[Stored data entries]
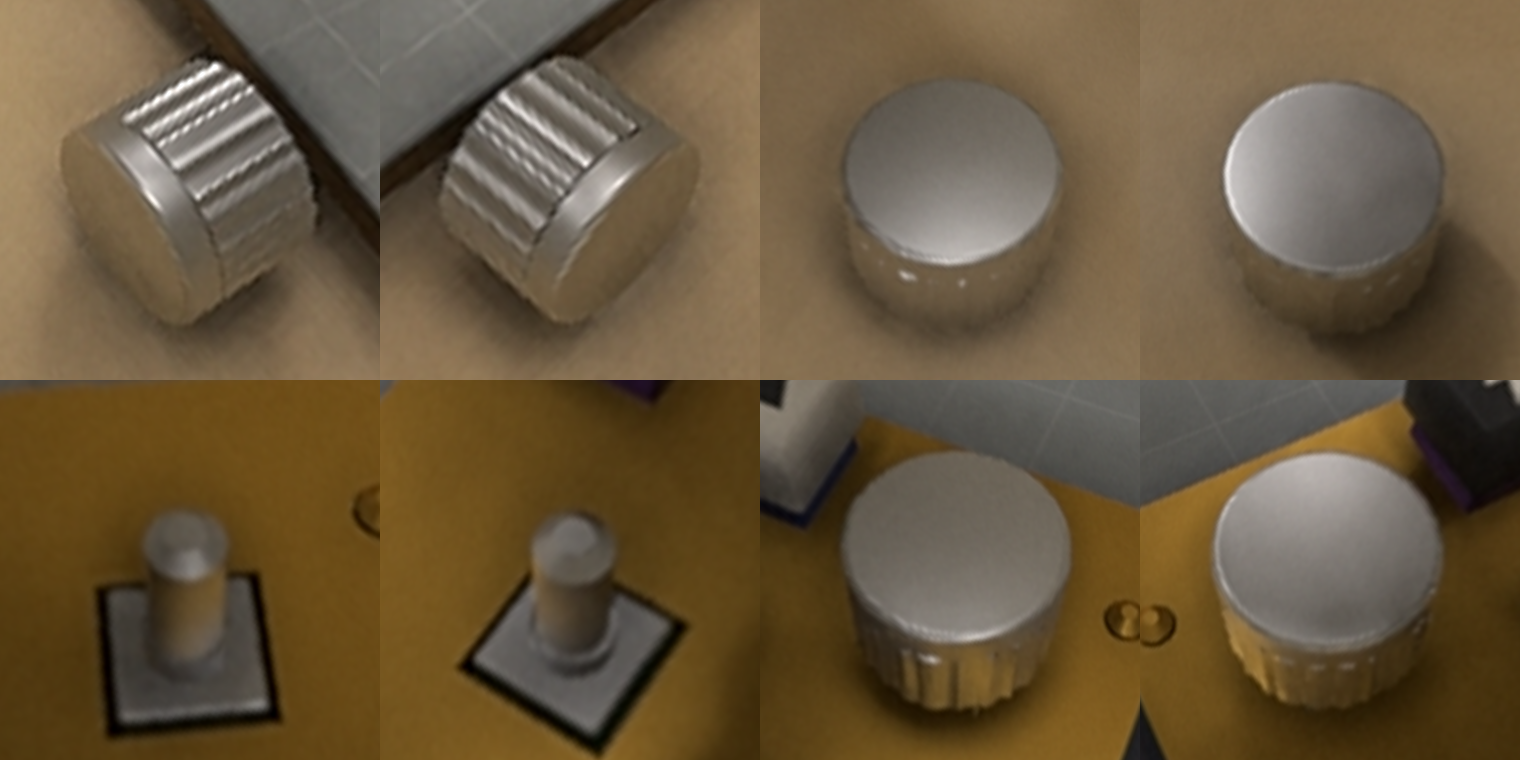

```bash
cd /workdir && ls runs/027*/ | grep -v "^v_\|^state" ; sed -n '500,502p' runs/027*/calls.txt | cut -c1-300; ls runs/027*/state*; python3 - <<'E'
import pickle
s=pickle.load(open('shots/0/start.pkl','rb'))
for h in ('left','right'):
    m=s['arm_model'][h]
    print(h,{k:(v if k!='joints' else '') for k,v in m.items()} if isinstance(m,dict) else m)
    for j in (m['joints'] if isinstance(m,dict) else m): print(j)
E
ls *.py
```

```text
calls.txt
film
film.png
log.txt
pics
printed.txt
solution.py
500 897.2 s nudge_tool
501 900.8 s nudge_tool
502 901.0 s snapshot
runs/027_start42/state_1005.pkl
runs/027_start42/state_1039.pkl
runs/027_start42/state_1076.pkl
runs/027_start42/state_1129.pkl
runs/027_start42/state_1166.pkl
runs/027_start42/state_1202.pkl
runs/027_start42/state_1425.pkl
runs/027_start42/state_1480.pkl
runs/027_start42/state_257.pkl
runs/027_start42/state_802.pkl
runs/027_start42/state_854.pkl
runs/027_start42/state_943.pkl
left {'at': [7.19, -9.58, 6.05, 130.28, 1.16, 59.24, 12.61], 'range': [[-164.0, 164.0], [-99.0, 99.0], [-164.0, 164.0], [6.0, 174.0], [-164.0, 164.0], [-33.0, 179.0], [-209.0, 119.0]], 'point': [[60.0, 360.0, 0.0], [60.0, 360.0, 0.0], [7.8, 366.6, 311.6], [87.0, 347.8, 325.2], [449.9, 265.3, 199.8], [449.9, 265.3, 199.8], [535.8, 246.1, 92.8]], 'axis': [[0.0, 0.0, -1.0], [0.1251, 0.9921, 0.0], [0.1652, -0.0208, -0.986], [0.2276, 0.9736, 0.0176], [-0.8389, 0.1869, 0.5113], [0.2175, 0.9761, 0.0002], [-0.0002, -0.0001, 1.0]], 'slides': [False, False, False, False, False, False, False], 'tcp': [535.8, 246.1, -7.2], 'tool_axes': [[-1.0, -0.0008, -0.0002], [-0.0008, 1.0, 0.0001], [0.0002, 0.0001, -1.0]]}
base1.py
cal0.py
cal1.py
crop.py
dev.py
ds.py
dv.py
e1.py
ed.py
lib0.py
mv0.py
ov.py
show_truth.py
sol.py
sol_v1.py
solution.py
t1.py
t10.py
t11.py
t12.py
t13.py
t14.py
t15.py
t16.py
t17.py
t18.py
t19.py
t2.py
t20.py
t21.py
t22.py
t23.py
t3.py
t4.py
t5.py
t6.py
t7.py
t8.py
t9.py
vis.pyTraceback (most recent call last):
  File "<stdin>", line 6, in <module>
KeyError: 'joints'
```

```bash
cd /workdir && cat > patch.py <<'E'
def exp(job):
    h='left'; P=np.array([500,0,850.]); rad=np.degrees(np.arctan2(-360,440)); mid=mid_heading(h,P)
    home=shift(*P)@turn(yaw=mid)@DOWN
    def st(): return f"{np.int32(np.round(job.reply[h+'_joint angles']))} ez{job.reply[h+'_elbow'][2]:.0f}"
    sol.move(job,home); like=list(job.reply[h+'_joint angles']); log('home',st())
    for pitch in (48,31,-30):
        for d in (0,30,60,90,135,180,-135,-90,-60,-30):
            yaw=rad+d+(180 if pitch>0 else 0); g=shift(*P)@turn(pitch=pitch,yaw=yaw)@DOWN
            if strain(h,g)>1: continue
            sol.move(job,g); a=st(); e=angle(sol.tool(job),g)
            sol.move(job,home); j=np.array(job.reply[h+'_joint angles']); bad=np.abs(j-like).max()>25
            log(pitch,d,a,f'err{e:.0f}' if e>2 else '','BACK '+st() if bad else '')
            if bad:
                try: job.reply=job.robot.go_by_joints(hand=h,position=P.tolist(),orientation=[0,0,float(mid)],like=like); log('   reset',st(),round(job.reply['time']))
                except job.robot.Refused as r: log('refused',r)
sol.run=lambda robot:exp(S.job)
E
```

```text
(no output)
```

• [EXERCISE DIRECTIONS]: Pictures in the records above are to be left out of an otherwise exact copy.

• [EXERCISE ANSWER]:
```bash
cd /workdir && ls runs/027*/ | grep -v "^v_\|^state" ; sed -n '500,502p' runs/027*/calls.txt | cut -c1-300; ls runs/027*/state*; python3 - <<'E'
import pickle
s=pickle.load(open('shots/0/start.pkl','rb'))
for h in ('left','right'):
    m=s['arm_model'][h]
    print(h,{k:(v if k!='joints' else '') for k,v in m.items()} if isinstance(m,dict) else m)
    for j in (m['joints'] if isinstance(m,dict) else m): print(j)
E
ls *.py
```

```text
calls.txt
film
film.png
log.txt
pics
printed.txt
solution.py
500 897.2 s nudge_tool
501 900.8 s nudge_tool
502 901.0 s snapshot
runs/027_start42/state_1005.pkl
runs/027_start42/state_1039.pkl
runs/027_start42/state_1076.pkl
runs/027_start42/state_1129.pkl
runs/027_start42/state_1166.pkl
runs/027_start42/state_1202.pkl
runs/027_start42/state_1425.pkl
runs/027_start42/state_1480.pkl
runs/027_start42/state_257.pkl
runs/027_start42/state_802.pkl
runs/027_start42/state_854.pkl
runs/027_start42/state_943.pkl
left {'at': [7.19, -9.58, 6.05, 130.28, 1.16, 59.24, 12.61], 'range': [[-164.0, 164.0], [-99.0, 99.0], [-164.0, 164.0], [6.0, 174.0], [-164.0, 164.0], [-33.0, 179.0], [-209.0, 119.0]], 'point': [[60.0, 360.0, 0.0], [60.0, 360.0, 0.0], [7.8, 366.6, 311.6], [87.0, 347.8, 325.2], [449.9, 265.3, 199.8], [449.9, 265.3, 199.8], [535.8, 246.1, 92.8]], 'axis': [[0.0, 0.0, -1.0], [0.1251, 0.9921, 0.0], [0.1652, -0.0208, -0.986], [0.2276, 0.9736, 0.0176], [-0.8389, 0.1869, 0.5113], [0.2175, 0.9761, 0.0002], [-0.0002, -0.0001, 1.0]], 'slides': [False, False, False, False, False, False, False], 'tcp': [535.8, 246.1, -7.2], 'tool_axes': [[-1.0, -0.0008, -0.0002], [-0.0008, 1.0, 0.0001], [0.0002, 0.0001, -1.0]]}
base1.py
cal0.py
cal1.py
crop.py
dev.py
ds.py
dv.py
e1.py
ed.py
lib0.py
mv0.py
ov.py
show_truth.py
sol.py
sol_v1.py
solution.py
t1.py
t10.py
t11.py
t12.py
t13.py
t14.py
t15.py
t16.py
t17.py
t18.py
t19.py
t2.py
t20.py
t21.py
t22.py
t23.py
t3.py
t4.py
t5.py
t6.py
t7.py
t8.py
t9.py
vis.pyTraceback (most recent call last):
  File "<stdin>", line 6, in <module>
KeyError: 'joints'
```

```bash
cd /workdir && cat > patch.py <<'E'
def exp(job):
    h='left'; P=np.array([500,0,850.]); rad=np.degrees(np.arctan2(-360,440)); mid=mid_heading(h,P)
    home=shift(*P)@turn(yaw=mid)@DOWN
    def st(): return f"{np.int32(np.round(job.reply[h+'_joint angles']))} ez{job.reply[h+'_elbow'][2]:.0f}"
    sol.move(job,home); like=list(job.reply[h+'_joint angles']); log('home',st())
    for pitch in (48,31,-30):
        for d in (0,30,60,90,135,180,-135,-90,-60,-30):
            yaw=rad+d+(180 if pitch>0 else 0); g=shift(*P)@turn(pitch=pitch,yaw=yaw)@DOWN
            if strain(h,g)>1: continue
            sol.move(job,g); a=st(); e=angle(sol.tool(job),g)
            sol.move(job,home); j=np.array(job.reply[h+'_joint angles']); bad=np.abs(j-like).max()>25
            log(pitch,d,a,f'err{e:.0f}' if e>2 else '','BACK '+st() if bad else '')
            if bad:
                try: job.reply=job.robot.go_by_joints(hand=h,position=P.tolist(),orientation=[0,0,float(mid)],like=like); log('   reset',st(),round(job.reply['time']))
                except job.robot.Refused as r: log('refused',r)
sol.run=lambda robot:exp(S.job)
E
```

```text
(no output)
```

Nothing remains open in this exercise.